A lo largo de la historia de nuestra civilización
occidental, el cuerpo y el alma se han considerado, alternativamente, como
amigos inseparables y como enemigos irreconciliables. Recordemos que los
filósofos presocráticos afirmaban que el alma estaba alojada en el cuerpo como
en un destierro, encerrada como en una prisión o enterrada como en un sepulcro.
Es cierto también que, en la tradición cristiana, junto a la tesis apoyada en
las palabras del apóstol Pablo, que venera el cuerpo como templo del Espíritu Santo, ha existido
una corriente ascética que ha despreciado y maltratado el cuerpo,
considerándolo como ocasión de pecados y como fuente de vicios.

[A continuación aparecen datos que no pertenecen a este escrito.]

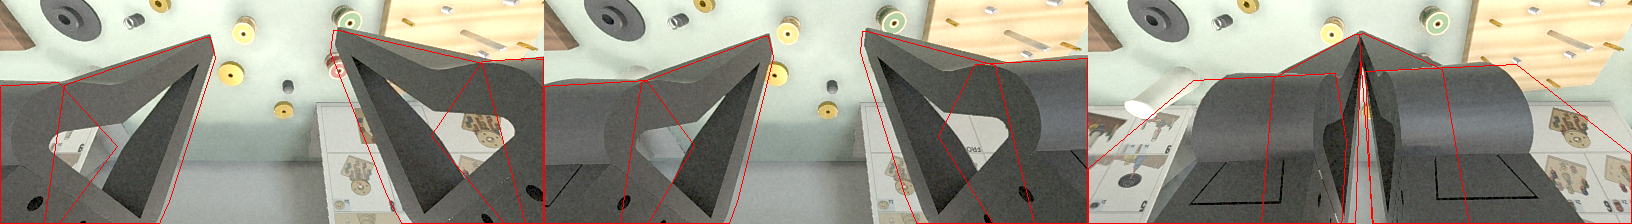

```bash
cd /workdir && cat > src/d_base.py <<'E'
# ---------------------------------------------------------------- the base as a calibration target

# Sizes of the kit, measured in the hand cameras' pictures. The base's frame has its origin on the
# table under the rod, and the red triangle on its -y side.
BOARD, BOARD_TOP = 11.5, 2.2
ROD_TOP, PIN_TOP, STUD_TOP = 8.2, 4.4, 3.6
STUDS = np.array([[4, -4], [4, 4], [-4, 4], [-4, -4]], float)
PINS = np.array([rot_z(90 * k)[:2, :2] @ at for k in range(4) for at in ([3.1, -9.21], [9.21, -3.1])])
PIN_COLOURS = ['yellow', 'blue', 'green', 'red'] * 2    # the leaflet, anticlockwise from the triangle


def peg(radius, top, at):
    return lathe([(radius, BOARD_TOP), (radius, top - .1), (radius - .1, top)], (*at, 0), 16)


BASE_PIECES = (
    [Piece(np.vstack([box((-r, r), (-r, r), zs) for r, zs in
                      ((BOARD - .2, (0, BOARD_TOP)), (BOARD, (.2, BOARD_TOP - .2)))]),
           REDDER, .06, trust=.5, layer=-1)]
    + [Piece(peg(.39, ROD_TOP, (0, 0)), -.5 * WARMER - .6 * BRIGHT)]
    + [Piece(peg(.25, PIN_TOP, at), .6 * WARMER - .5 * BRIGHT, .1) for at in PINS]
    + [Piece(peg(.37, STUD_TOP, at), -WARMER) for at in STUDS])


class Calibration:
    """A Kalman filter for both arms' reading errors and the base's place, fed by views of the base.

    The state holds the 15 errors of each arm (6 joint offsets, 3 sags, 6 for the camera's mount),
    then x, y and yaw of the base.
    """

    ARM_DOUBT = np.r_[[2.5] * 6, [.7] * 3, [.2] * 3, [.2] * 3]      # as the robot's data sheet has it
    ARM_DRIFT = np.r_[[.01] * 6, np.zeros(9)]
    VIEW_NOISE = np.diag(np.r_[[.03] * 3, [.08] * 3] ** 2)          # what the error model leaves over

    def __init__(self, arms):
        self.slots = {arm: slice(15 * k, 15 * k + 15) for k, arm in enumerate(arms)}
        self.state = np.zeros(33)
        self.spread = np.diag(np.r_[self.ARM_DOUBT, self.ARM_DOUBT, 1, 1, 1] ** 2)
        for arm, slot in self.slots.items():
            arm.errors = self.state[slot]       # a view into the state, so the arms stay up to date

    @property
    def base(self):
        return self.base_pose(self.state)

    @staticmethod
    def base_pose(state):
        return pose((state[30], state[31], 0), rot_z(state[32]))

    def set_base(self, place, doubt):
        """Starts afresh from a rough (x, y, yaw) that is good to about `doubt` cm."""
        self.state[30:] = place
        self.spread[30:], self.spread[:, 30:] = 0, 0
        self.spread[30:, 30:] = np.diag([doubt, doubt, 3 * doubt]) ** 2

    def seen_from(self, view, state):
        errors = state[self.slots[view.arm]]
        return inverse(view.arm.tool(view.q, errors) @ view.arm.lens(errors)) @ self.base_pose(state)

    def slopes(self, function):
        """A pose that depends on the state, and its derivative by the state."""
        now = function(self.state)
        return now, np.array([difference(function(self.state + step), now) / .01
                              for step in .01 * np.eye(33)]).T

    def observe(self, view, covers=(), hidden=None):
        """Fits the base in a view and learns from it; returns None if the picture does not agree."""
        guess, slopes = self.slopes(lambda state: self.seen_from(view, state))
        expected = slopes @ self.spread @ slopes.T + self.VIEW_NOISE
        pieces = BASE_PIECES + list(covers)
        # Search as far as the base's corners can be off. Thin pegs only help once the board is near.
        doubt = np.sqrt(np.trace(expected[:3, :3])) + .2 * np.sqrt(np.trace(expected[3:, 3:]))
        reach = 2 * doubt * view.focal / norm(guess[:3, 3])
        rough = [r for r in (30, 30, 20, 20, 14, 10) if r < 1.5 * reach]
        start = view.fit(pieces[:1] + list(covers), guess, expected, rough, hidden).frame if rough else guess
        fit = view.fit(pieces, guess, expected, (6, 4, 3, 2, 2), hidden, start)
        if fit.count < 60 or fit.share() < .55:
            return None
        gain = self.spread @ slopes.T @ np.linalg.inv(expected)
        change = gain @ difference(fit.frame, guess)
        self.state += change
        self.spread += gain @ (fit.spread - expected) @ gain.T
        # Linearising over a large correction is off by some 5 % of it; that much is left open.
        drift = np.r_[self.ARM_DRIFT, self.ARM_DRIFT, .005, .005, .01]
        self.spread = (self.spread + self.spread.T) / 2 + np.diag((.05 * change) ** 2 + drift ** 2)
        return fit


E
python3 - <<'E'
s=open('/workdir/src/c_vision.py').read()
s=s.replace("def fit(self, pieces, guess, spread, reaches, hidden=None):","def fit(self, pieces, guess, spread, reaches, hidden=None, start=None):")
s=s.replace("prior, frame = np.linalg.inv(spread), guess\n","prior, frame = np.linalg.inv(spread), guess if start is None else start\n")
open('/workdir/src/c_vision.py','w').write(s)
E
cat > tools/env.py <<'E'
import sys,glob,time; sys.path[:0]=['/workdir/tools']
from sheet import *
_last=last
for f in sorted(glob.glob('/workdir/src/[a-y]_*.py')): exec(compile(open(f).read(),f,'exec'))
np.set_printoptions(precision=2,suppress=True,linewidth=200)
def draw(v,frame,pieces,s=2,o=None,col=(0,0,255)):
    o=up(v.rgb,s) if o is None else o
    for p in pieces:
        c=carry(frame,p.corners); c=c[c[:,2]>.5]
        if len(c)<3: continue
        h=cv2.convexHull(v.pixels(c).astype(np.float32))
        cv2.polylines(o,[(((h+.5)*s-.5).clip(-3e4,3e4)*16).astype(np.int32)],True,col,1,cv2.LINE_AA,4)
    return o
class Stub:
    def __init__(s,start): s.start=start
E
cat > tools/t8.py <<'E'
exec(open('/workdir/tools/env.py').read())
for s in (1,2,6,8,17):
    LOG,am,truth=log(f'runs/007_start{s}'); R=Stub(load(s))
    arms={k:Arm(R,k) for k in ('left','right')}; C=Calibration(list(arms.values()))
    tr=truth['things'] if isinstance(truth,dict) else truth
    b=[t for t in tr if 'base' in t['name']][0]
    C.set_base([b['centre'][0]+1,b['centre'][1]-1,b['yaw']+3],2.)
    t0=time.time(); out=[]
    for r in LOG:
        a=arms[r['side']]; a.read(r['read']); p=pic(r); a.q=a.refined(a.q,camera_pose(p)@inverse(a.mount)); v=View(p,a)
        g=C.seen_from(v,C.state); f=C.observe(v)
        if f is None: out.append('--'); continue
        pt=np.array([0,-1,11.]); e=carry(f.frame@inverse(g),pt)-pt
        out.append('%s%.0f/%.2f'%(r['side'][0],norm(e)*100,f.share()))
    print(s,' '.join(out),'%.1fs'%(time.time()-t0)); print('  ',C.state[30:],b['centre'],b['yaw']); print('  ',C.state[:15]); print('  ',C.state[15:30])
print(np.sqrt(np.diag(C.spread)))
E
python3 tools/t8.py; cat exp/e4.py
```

En la actualidad, tras las reflexiones desarrolladas
por los pensadores que han intentado superar la dualidad entre la mente y el cuerpo, ya apuntada por los griegos, se acepta
comúnmente que el cuerpo no es sólo la envoltura de
la persona humana, sino un elemento constitutivo de su personalidad; no sólo el
sustento biológico,
sino también un factor determinante del perfil psicológico y un cauce
inevitable para la integración social: el cuerpo hace posible y, en cierta medida,
determina el pensamiento, el lenguaje y los sentimientos. Podemos concluir
afirmando, incluso, que el cultivo del cuerpo es la senda indispensable para la
educación del espíritu. El
bienestar humano -tanto el personal como el colectivo- parte necesariamente de
la buena forma del cuerpo y del equilibrio de la mente. Si el cansancio, la
fiebre o el dolor repercuten en el estado de ánimo, el ansia, el estrés y las
preocupaciones, influyen negativamente sobre el funcionamiento de los órganos
corporales. Pero es que,
además, el cuerpo expresa, de manera directa, lo que la persona piensa, siente,
desea, teme, ama y odia.
Ya resulta un lugar común afirmar que el cuerpo constituye la
mejor definición de nuestra personalidad. Declara, de manera directa, no sólo
nuestro estado físico sino también nuestra salud mental: nuestro equilibrio
psicológico, nuestras ansiedades, nuestras aspiraciones y nuestras
frustraciones. Es el termómetro más fiel de nuestro bienestar. Consideramos,
por lo tanto, que es un error grave adiestrar el cuerpo para que, paradójicamente,
sirva como escudo que nos proteja de la posible comunicación e, incluso, como
blindaje que nos defienda de nuestros fantasmas interiores. Las raíces
profundas de este bloqueo, localizadas en una educación errónea durante la
niñez de algunas personas, han desarrollado un sistema automático de
desconexión tan potente que, cuando sienten alguna sensación agradable,
automáticamente cierran las ventanas de los sentidos y se colocan un corsé para
protegerse y para no sentir. Recordemos que Sartre decía, por el contrario, que
la caricia "no es un simple roce de epidermis sino, en el mejor de los
sentidos, una creación compartida...", al acariciar comunicamos nuestros
sentimientos e intentamos sentir lo que siente el otro.